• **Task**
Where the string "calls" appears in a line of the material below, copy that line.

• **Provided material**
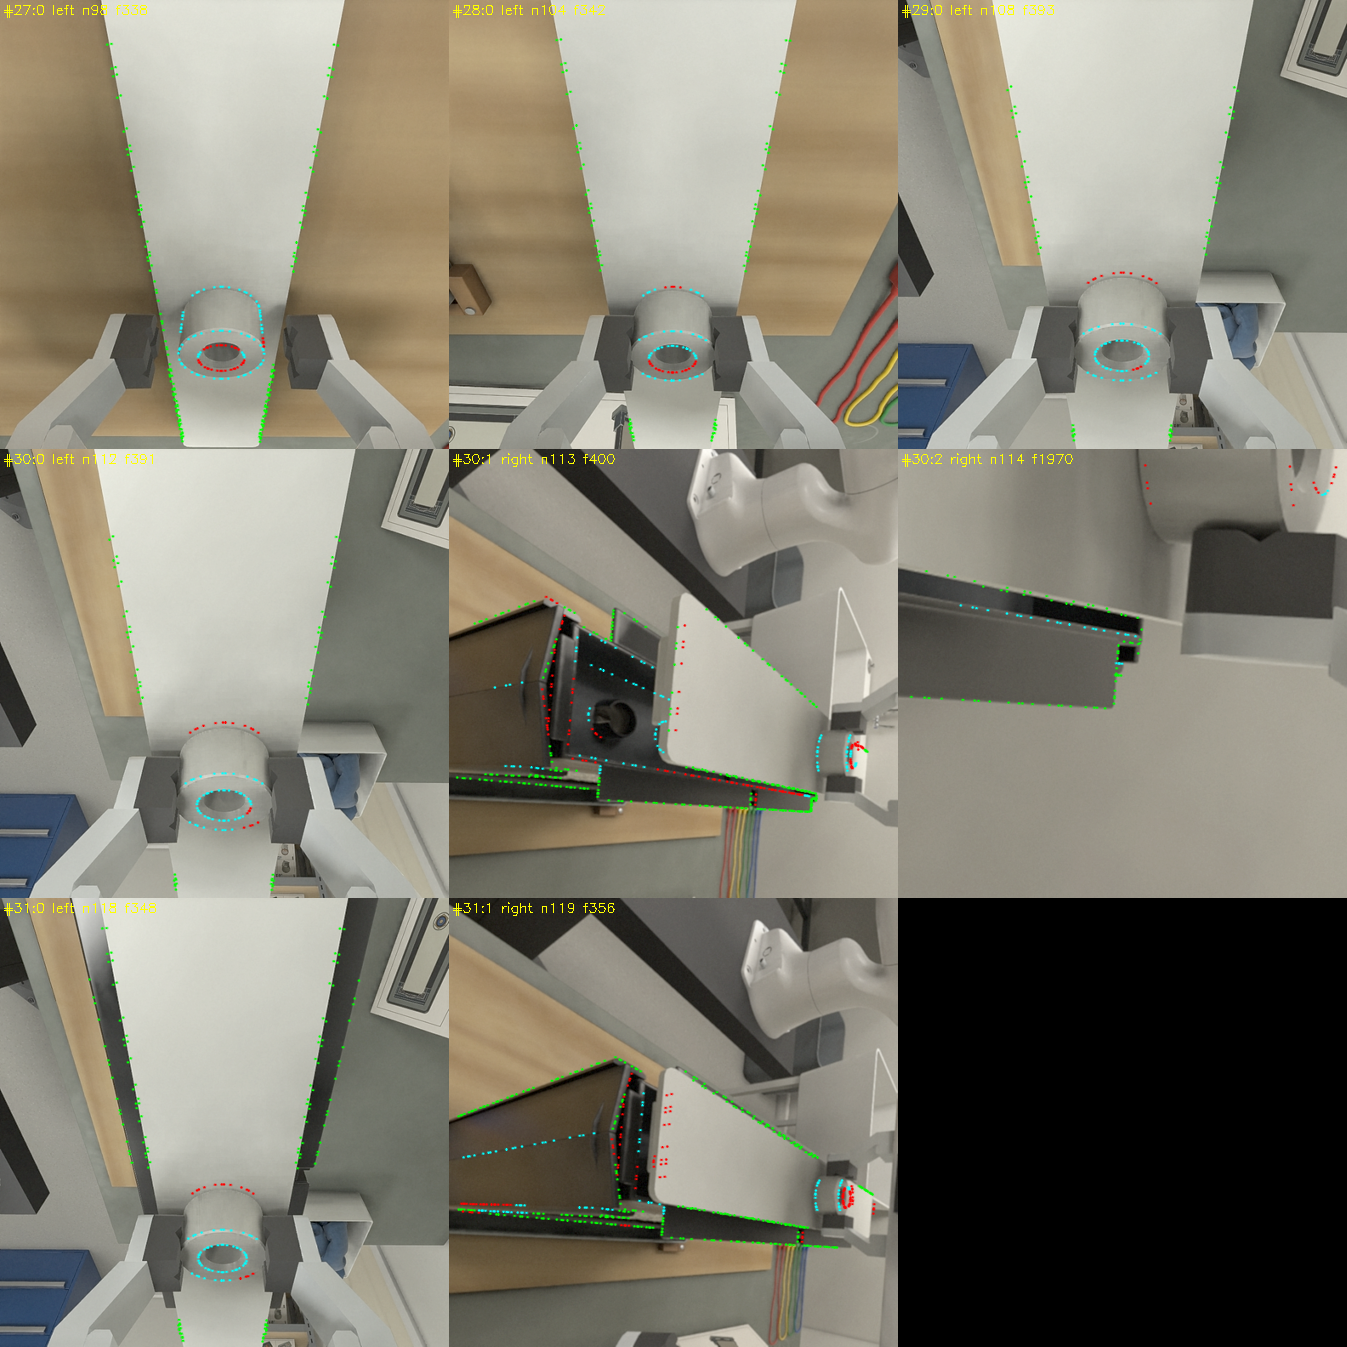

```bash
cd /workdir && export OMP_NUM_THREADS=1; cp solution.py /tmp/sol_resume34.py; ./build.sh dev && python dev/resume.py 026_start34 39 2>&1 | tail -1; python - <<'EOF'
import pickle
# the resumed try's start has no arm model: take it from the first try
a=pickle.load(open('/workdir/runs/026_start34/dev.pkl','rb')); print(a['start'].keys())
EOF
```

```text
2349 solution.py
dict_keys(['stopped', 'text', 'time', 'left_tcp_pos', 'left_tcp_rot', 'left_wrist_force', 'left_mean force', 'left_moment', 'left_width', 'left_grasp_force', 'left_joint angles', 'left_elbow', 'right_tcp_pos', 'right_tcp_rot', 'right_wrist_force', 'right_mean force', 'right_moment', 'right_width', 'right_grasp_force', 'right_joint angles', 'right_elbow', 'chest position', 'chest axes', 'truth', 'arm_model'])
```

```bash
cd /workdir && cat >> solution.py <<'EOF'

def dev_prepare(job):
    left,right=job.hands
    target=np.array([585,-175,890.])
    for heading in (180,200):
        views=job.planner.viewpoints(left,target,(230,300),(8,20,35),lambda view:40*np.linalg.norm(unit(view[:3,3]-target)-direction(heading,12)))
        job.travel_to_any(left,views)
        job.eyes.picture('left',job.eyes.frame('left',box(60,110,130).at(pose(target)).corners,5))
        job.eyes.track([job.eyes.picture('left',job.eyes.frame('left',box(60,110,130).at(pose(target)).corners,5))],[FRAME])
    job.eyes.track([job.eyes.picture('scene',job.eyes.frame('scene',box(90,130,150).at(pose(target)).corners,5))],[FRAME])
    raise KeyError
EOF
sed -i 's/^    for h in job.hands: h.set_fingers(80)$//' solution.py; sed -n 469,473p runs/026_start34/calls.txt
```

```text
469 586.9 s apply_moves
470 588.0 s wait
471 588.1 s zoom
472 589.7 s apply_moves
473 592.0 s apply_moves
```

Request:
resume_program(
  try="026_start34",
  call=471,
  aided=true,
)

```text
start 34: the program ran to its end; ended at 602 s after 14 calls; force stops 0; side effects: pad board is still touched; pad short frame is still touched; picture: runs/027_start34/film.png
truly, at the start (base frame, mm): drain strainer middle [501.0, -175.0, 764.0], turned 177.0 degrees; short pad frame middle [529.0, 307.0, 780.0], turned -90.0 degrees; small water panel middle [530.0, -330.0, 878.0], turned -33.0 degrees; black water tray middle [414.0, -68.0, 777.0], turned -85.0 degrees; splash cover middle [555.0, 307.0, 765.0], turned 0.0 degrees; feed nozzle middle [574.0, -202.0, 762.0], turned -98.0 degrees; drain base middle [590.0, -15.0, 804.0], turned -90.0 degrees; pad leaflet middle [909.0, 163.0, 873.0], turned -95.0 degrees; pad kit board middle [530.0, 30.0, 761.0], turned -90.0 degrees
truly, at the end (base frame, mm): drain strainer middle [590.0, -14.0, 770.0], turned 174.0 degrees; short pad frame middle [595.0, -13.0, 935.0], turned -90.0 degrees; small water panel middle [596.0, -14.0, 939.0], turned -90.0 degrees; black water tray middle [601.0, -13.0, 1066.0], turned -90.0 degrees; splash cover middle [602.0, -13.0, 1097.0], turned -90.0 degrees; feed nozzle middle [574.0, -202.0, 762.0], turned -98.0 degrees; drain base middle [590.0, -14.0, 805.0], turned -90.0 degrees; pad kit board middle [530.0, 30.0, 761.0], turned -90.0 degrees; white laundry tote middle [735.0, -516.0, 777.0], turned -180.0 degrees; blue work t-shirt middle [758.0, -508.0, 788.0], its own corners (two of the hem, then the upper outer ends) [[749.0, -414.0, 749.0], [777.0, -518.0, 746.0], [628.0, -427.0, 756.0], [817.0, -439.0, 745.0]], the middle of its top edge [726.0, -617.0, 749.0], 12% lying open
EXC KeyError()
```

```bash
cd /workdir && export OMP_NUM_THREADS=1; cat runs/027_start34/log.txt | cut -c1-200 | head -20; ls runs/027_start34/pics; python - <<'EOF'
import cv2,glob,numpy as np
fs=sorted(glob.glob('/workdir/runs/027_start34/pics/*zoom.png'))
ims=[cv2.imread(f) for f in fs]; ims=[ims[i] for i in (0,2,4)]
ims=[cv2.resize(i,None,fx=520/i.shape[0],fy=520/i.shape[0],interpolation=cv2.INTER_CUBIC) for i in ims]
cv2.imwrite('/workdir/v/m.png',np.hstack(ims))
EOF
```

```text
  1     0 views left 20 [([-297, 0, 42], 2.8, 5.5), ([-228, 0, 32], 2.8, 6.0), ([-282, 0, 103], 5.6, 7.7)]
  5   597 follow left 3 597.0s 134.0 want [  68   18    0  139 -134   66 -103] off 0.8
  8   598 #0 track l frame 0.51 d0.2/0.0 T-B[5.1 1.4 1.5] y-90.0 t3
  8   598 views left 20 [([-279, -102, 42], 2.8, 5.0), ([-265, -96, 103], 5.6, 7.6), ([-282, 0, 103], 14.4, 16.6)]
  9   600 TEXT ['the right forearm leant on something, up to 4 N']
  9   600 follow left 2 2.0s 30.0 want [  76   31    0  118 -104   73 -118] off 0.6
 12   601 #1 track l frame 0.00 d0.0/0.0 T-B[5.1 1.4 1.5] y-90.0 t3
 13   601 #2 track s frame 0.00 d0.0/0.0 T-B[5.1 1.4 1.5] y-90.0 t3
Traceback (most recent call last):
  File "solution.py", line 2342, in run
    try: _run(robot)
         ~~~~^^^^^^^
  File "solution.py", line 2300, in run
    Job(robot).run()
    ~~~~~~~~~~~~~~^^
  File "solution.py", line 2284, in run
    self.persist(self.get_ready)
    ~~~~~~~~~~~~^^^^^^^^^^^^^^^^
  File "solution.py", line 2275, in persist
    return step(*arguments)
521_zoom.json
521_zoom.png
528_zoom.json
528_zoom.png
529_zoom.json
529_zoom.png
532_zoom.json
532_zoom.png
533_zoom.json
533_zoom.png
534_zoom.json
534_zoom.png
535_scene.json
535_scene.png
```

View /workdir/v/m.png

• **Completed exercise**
sed -i 's/^    for h in job.hands: h.set_fingers(80)$//' solution.py; sed -n 469,473p runs/026_start34/calls.txt
start 34: the program ran to its end; ended at 602 s after 14 calls; force stops 0; side effects: pad board is still touched; pad short frame is still touched; picture: runs/027_start34/film.png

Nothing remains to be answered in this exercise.